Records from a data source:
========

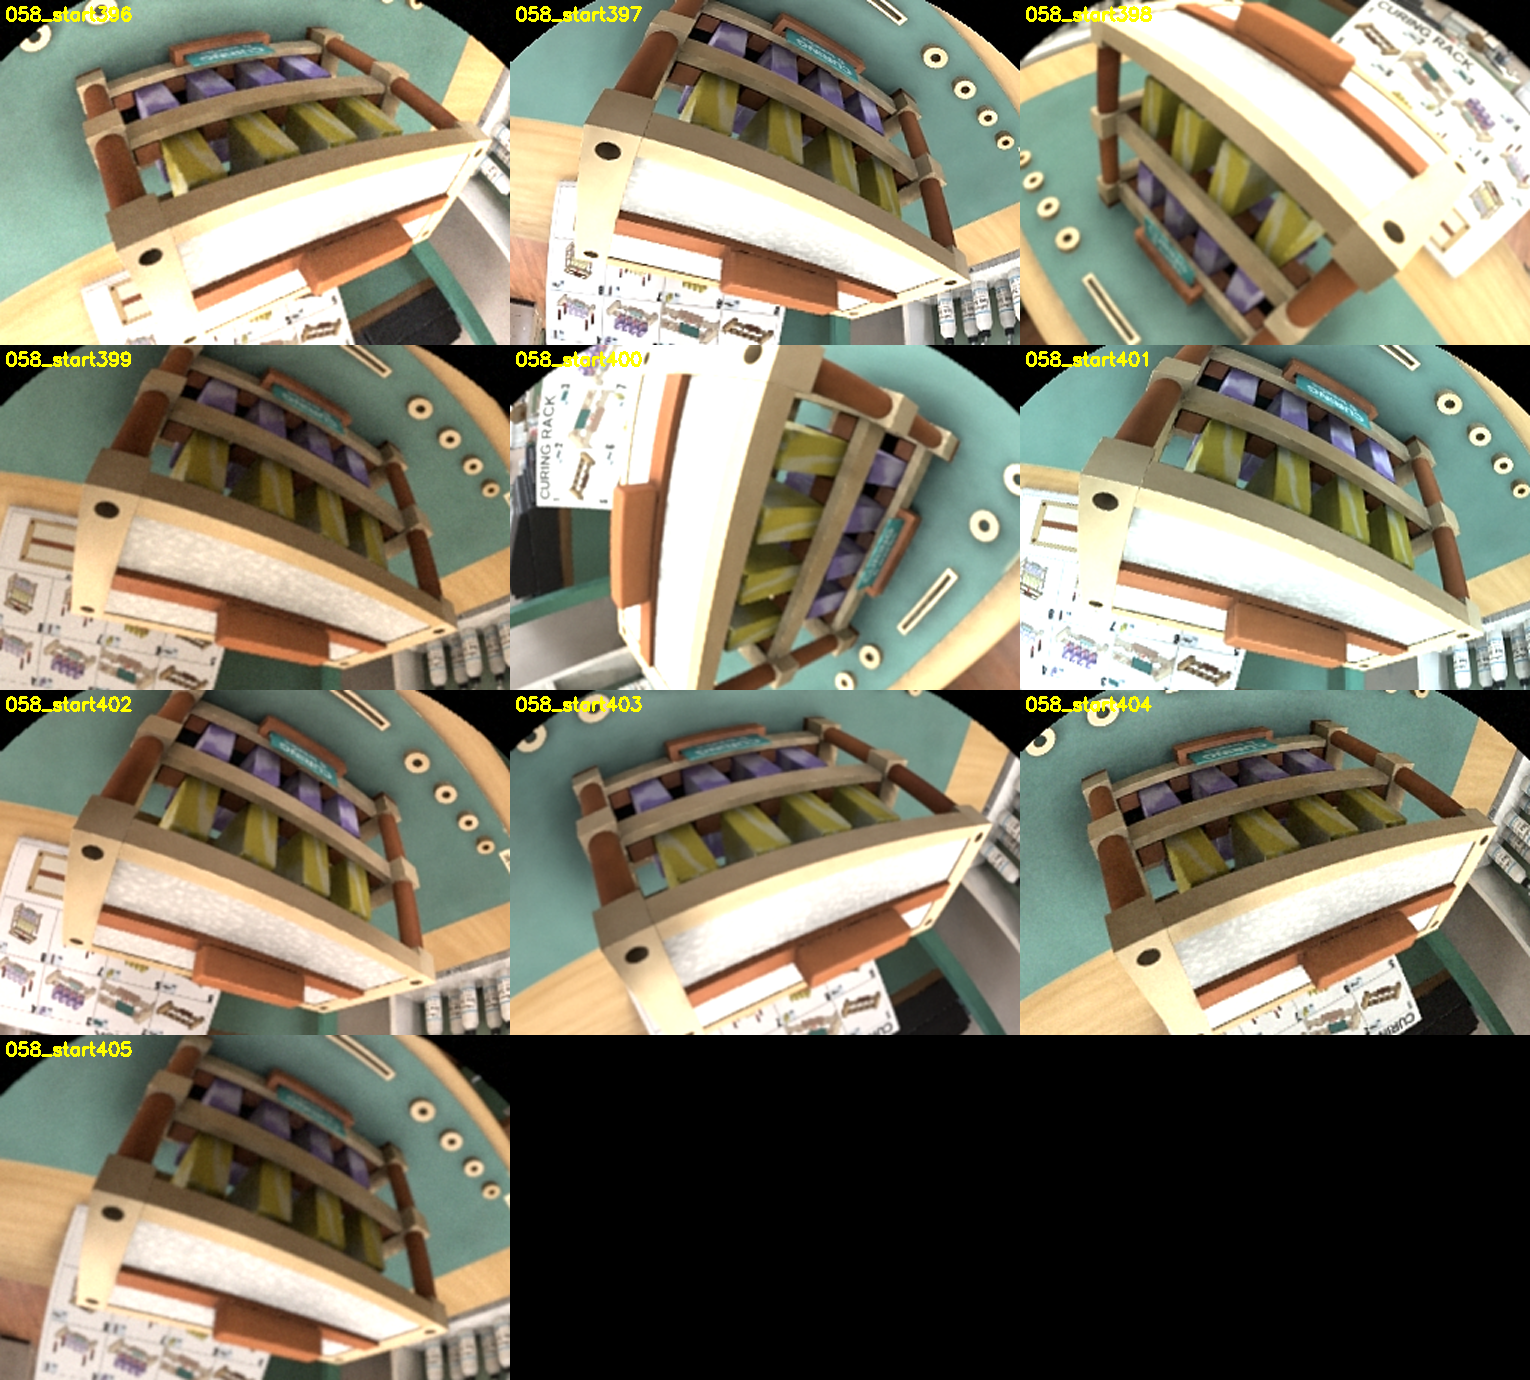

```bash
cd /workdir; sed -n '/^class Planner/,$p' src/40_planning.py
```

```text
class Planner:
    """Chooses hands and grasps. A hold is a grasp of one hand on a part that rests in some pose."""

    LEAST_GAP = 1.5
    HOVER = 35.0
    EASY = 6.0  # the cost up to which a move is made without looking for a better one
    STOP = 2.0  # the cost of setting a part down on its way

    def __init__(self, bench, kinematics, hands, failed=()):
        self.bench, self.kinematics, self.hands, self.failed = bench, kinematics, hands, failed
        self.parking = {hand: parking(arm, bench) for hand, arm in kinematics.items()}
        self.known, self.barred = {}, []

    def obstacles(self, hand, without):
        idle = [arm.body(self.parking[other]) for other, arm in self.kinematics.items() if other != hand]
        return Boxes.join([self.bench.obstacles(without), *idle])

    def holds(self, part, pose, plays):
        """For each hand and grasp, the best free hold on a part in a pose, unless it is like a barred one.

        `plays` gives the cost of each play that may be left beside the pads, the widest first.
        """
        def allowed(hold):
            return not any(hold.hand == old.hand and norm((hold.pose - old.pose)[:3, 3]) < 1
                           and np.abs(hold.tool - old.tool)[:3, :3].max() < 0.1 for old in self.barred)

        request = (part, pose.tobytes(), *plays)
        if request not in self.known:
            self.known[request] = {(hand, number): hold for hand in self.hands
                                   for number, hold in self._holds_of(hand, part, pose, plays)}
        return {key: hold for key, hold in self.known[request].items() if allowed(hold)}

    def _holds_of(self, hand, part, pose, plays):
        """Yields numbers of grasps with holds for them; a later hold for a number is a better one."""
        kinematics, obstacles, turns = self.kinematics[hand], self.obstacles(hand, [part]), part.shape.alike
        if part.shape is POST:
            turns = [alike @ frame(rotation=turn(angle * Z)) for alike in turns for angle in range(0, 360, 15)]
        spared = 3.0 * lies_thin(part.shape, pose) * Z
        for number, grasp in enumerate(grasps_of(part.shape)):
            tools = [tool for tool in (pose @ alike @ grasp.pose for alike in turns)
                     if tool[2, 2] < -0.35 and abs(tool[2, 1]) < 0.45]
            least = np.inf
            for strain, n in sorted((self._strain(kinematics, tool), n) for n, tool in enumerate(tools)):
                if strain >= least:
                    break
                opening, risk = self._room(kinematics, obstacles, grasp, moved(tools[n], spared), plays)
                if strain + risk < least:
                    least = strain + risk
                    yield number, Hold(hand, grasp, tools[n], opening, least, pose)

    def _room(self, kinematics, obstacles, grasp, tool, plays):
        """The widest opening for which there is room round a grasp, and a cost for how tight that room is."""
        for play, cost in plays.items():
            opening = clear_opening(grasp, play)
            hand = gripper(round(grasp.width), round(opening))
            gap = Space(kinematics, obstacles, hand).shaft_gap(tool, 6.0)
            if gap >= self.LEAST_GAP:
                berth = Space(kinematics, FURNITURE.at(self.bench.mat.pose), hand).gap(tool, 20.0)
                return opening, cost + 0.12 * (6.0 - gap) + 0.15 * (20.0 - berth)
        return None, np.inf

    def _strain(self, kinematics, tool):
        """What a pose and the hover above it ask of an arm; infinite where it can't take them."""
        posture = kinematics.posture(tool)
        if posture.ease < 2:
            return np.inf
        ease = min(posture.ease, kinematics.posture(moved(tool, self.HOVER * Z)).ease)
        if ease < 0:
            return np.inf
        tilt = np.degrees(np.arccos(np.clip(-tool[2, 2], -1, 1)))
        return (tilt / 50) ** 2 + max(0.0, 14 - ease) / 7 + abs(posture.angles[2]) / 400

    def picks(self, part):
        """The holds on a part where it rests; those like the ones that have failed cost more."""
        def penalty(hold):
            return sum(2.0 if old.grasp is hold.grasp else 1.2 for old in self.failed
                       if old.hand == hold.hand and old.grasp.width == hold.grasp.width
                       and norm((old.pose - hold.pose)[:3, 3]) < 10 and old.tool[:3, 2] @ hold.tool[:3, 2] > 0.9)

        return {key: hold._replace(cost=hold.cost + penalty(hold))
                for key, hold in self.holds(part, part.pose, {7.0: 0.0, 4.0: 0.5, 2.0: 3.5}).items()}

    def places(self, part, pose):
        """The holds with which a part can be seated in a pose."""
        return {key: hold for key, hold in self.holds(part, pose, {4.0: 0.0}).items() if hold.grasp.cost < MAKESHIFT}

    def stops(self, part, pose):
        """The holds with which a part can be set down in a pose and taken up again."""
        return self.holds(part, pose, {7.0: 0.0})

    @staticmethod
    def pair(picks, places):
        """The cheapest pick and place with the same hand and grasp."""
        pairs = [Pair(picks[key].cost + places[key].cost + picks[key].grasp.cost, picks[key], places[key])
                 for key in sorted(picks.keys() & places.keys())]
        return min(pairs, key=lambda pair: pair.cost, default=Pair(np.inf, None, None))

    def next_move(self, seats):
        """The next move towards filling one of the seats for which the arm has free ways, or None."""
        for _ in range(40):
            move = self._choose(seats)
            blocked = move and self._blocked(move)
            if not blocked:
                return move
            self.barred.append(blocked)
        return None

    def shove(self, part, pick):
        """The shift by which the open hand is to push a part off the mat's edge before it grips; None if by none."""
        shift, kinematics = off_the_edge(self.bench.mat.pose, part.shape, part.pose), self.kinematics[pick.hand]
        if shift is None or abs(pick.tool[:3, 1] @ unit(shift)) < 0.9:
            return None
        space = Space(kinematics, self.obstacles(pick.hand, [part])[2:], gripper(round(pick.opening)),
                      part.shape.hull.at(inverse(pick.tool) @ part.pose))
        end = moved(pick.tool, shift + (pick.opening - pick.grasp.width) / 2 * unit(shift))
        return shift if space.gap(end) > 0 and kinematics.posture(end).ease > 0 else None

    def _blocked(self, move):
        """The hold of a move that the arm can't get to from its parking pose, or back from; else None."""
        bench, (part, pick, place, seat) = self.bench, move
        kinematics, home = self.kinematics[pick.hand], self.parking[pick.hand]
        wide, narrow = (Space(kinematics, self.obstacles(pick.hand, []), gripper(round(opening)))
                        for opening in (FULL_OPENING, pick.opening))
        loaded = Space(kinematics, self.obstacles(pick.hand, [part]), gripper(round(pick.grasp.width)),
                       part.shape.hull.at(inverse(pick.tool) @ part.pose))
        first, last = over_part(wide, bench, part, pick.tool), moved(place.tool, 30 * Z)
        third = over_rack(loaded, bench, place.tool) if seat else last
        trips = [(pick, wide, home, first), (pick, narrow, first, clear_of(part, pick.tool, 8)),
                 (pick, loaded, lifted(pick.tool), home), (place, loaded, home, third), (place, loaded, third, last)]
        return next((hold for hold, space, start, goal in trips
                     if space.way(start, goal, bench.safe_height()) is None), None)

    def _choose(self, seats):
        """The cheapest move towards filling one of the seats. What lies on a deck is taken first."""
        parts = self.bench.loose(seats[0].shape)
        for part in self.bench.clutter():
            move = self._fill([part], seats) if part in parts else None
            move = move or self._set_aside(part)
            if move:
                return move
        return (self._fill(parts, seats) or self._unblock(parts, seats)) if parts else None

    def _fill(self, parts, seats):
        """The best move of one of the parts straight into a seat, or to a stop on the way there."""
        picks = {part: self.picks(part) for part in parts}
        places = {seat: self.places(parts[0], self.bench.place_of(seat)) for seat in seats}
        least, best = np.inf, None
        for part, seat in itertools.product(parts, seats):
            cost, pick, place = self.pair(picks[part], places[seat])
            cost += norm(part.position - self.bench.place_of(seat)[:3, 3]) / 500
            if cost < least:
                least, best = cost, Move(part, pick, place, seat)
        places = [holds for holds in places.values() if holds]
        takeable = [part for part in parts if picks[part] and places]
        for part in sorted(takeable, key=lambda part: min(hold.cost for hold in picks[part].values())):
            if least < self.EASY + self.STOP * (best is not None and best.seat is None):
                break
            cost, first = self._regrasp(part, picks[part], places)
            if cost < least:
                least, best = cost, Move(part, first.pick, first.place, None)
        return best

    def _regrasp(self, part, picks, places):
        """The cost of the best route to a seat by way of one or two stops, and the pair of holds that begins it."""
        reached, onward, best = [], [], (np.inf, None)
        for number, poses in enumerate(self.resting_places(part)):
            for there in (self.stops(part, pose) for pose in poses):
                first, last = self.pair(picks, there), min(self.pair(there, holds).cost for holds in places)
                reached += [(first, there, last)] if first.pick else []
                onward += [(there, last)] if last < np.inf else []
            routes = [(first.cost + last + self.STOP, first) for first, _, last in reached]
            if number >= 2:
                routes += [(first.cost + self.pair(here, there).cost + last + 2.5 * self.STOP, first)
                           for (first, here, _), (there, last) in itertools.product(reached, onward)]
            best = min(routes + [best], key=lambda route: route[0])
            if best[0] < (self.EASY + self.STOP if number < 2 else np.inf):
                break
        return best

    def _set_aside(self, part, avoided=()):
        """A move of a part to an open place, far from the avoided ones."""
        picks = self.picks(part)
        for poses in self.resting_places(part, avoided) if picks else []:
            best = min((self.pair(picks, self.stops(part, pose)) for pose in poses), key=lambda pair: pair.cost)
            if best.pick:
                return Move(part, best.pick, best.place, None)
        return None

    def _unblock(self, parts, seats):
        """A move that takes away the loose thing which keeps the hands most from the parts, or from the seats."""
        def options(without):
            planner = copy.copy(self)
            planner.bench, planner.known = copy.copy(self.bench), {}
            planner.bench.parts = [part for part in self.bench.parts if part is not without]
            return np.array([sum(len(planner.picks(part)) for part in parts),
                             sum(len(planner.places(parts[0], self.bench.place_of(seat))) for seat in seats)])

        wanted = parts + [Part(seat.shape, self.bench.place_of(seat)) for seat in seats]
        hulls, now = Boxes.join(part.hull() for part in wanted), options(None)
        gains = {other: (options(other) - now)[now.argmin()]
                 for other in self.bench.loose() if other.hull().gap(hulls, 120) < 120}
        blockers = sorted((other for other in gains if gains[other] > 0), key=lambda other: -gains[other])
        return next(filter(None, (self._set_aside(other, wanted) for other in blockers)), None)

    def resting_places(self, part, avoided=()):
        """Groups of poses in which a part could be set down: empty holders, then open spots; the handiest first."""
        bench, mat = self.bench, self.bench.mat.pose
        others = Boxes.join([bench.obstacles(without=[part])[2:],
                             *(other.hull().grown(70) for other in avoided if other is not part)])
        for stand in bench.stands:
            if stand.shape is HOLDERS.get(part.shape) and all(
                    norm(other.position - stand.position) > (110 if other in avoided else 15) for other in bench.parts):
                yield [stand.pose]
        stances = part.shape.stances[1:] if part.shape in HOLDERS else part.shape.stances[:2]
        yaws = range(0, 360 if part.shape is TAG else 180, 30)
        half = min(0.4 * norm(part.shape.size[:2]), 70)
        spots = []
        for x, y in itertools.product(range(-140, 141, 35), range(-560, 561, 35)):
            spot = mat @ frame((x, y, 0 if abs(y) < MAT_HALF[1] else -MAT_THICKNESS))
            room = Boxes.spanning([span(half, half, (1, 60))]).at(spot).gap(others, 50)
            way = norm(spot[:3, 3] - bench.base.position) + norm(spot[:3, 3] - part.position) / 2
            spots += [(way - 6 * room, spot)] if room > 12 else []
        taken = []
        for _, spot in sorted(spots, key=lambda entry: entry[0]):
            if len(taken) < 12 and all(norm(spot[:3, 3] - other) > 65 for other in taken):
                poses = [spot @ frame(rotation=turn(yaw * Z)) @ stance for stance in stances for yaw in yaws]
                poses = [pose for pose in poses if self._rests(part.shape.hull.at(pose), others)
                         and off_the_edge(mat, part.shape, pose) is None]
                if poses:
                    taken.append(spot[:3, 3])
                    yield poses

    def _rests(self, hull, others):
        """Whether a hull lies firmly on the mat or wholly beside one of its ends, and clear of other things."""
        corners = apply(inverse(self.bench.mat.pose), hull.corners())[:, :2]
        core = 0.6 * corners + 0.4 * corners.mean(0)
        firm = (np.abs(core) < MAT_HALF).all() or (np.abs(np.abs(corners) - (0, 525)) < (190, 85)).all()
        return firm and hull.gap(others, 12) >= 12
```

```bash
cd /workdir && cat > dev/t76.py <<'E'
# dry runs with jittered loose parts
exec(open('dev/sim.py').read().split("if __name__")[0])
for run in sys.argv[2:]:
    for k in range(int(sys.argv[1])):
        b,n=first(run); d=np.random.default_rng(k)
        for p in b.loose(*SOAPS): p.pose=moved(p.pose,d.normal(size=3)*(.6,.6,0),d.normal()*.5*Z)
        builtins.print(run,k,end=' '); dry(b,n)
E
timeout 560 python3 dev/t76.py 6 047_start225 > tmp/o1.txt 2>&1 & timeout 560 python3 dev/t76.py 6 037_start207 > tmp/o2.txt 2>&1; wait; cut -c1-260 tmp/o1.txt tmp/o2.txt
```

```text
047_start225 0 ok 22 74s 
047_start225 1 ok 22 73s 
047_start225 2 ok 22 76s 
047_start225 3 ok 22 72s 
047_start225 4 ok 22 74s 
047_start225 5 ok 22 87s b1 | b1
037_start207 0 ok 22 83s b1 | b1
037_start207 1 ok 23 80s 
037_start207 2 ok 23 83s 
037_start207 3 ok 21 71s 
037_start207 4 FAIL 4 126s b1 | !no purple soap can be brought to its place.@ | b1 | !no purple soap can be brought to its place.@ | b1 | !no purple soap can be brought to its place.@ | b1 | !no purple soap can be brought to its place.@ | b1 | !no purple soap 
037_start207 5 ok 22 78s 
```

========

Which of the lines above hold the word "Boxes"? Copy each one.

        return Boxes.join([self.bench.obstacles(without), *idle])
        hulls, now = Boxes.join(part.hull() for part in wanted), options(None)
        others = Boxes.join([bench.obstacles(without=[part])[2:],
            room = Boxes.spanning([span(half, half, (1, 60))]).at(spot).gap(others, 50)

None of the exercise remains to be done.